I cannot say that I have developed a game plan yet. But what is more normal, really? Wouldn’t a game plan be delusional given such uncertain circumstances? And if things are normal, why are so many people making such an effort to reassure me that they are normal – as if I am an unfit to decide for myself? It is a risk avoidance model. It is necessary to be aware of risk in order to avoid it. Presumably, people are highly invested in normal. The whole idea of the model is to take emotion out of the equation. While this takes care of my response to reality, there is a problem in terms of mass psychosis – or this illusion of normalcy that has the effect of preventing adaptive response behaviours. Clearly I am not entirely motivated by the technicals.
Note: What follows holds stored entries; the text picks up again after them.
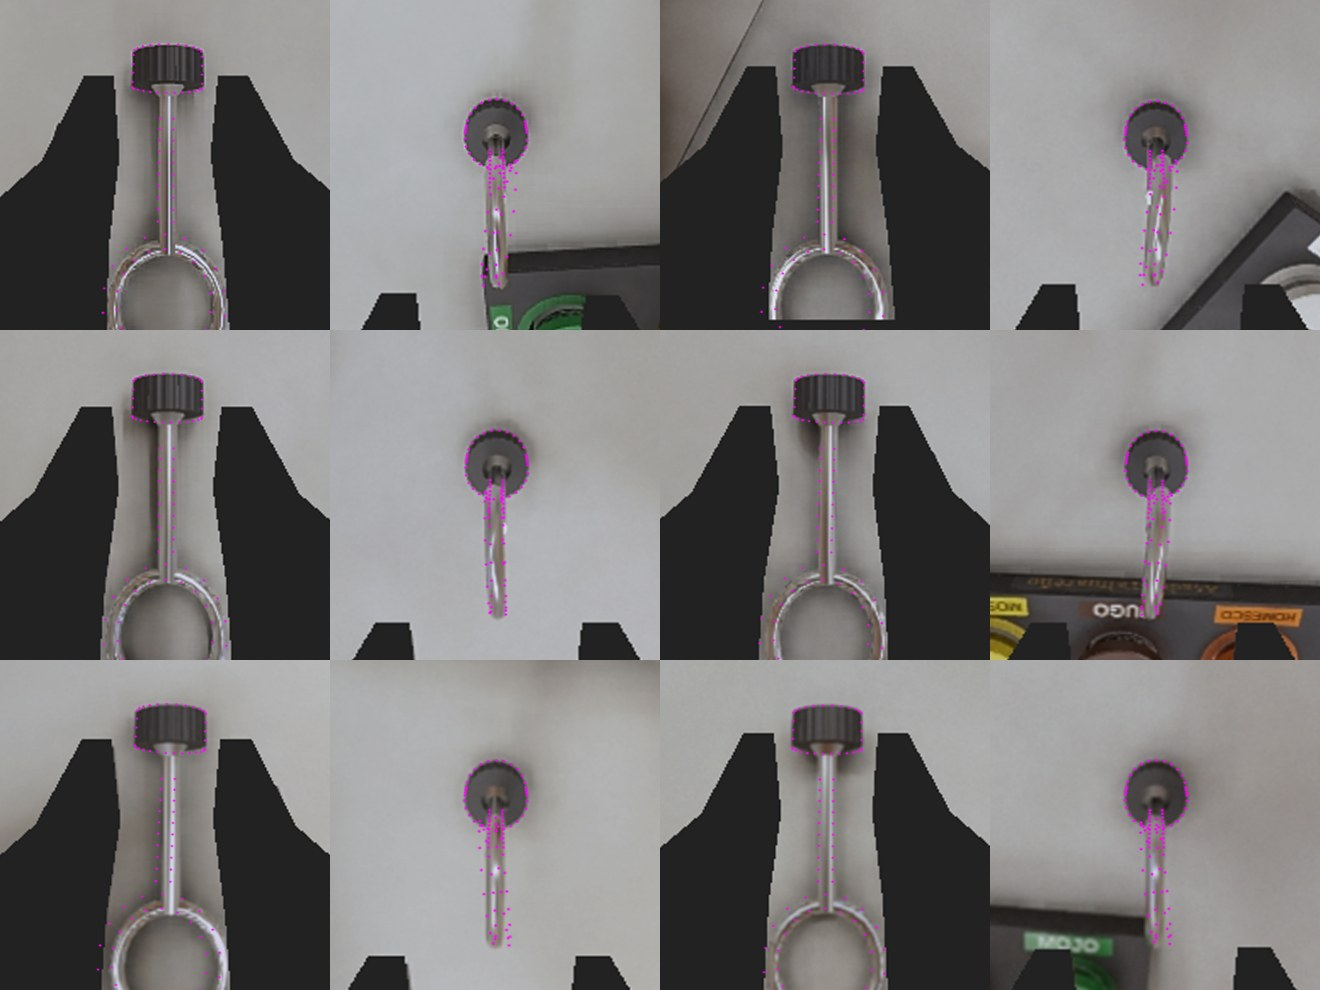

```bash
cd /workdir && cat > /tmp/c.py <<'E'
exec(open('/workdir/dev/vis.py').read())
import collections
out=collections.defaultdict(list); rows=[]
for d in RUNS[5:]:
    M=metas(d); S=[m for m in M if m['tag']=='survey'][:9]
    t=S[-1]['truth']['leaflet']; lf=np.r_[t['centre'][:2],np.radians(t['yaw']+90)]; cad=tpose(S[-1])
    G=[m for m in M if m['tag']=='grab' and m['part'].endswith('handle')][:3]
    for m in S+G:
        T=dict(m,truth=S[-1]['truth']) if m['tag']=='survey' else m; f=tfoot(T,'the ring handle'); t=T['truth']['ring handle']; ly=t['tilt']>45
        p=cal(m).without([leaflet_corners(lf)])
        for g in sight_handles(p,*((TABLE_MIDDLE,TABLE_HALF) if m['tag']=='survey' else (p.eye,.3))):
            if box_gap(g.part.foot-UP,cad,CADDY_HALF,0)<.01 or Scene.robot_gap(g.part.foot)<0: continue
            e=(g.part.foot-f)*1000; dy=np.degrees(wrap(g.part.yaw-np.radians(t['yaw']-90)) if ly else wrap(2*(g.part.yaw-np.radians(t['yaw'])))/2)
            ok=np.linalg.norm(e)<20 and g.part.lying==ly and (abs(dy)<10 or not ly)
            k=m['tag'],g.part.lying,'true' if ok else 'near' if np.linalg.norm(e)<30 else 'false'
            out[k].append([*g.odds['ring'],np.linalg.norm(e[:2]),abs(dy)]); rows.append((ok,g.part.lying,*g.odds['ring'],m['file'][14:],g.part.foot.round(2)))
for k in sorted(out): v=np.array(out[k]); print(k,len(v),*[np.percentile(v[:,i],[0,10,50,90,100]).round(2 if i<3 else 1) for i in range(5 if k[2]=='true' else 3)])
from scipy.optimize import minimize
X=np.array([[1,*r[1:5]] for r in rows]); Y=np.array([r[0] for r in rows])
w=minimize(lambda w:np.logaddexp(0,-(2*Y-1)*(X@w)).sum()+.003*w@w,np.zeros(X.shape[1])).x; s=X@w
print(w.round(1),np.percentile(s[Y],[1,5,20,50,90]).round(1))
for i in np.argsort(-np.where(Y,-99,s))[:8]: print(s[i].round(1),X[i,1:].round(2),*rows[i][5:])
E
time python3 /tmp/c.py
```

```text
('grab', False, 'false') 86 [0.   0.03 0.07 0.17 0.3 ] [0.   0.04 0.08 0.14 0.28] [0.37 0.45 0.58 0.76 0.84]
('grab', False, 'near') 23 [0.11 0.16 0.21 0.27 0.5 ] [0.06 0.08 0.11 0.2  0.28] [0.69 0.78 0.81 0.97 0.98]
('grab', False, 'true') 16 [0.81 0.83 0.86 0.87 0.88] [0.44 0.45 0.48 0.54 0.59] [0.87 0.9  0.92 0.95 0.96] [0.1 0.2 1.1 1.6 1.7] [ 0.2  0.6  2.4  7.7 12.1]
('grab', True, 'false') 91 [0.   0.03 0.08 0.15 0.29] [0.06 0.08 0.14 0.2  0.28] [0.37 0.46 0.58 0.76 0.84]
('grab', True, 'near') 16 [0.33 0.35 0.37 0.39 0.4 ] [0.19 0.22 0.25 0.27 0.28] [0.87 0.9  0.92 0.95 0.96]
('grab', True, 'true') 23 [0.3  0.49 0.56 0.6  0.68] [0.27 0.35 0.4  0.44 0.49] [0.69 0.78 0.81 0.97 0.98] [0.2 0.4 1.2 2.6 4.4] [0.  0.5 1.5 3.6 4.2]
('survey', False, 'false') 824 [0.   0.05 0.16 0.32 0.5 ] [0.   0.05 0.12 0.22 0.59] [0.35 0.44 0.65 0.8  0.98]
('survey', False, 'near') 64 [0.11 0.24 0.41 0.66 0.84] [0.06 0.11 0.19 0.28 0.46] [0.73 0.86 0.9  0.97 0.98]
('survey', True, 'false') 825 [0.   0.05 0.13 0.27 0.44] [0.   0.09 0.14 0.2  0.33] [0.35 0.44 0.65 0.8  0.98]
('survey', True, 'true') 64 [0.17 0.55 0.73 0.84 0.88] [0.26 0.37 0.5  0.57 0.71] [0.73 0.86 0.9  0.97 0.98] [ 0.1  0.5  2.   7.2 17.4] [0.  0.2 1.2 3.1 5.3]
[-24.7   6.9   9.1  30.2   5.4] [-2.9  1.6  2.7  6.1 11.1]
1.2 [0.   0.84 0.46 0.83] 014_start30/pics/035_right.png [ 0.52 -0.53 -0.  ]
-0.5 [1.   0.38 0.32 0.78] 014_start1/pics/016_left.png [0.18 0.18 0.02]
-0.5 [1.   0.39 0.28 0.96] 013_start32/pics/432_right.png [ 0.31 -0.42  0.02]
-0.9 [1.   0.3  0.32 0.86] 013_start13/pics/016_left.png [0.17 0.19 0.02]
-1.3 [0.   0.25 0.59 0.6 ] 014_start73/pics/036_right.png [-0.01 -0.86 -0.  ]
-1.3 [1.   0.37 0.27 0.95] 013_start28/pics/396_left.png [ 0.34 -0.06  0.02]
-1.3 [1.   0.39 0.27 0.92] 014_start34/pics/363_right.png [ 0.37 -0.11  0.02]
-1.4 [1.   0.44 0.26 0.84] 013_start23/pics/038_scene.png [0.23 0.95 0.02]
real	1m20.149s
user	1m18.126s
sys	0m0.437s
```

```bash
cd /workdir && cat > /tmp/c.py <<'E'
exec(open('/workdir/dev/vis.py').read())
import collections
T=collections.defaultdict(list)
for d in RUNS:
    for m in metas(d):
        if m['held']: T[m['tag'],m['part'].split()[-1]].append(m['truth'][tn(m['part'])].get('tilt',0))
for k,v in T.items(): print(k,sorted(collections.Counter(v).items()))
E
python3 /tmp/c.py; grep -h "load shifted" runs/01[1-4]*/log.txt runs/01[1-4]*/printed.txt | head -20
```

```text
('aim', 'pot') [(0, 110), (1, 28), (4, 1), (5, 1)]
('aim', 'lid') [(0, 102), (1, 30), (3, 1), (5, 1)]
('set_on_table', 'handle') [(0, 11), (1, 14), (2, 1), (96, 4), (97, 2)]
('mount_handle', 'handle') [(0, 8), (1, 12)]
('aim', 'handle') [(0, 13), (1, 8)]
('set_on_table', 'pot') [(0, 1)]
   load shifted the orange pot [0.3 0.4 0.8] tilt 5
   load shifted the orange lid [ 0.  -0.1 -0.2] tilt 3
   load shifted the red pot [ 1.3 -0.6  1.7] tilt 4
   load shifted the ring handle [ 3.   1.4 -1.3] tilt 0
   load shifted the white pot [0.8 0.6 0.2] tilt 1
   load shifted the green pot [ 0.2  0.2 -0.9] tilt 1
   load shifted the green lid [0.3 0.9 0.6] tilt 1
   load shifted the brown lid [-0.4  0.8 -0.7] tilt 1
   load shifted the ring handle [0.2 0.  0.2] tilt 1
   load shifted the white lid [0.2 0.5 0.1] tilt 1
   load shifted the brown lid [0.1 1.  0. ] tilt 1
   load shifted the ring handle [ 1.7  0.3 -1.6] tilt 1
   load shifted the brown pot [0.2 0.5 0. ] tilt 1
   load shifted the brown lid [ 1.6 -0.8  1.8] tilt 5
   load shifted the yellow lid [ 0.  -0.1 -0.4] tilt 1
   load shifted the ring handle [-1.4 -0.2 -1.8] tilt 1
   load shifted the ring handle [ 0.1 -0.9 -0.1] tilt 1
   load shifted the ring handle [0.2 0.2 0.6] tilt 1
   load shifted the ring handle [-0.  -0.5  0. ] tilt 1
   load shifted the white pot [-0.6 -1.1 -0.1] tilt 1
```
I took my mother out to a restaurant a few weeks ago. There were hardly any people indoors. Most of the customers were on the patio. Of course, in the winter, those customers will have to decide whether to go inside or not to eat at the restaurant. Basically the problem is that if they get ill, the local health care system might be unable to respond to the demand for services. The new Coronavirus is just one of various illness to affect people recently: H5N1, MERS, SARS, and now COVID-19. I was thinking maybe more people might consider a different line of work, possibly not owning and operating restaurants and other social establishments. Meanwhile, certain public services might wish to have highly trained sanitation and sterilization professionals. In order to trigger changes, it goes without saying that there must be unemployment and business failures. (Of course, I recognize a need to support transition programs.) So I think the next step in terms of the analytics is to ensure that risk avoidance metrics extend from metrics of risk awareness.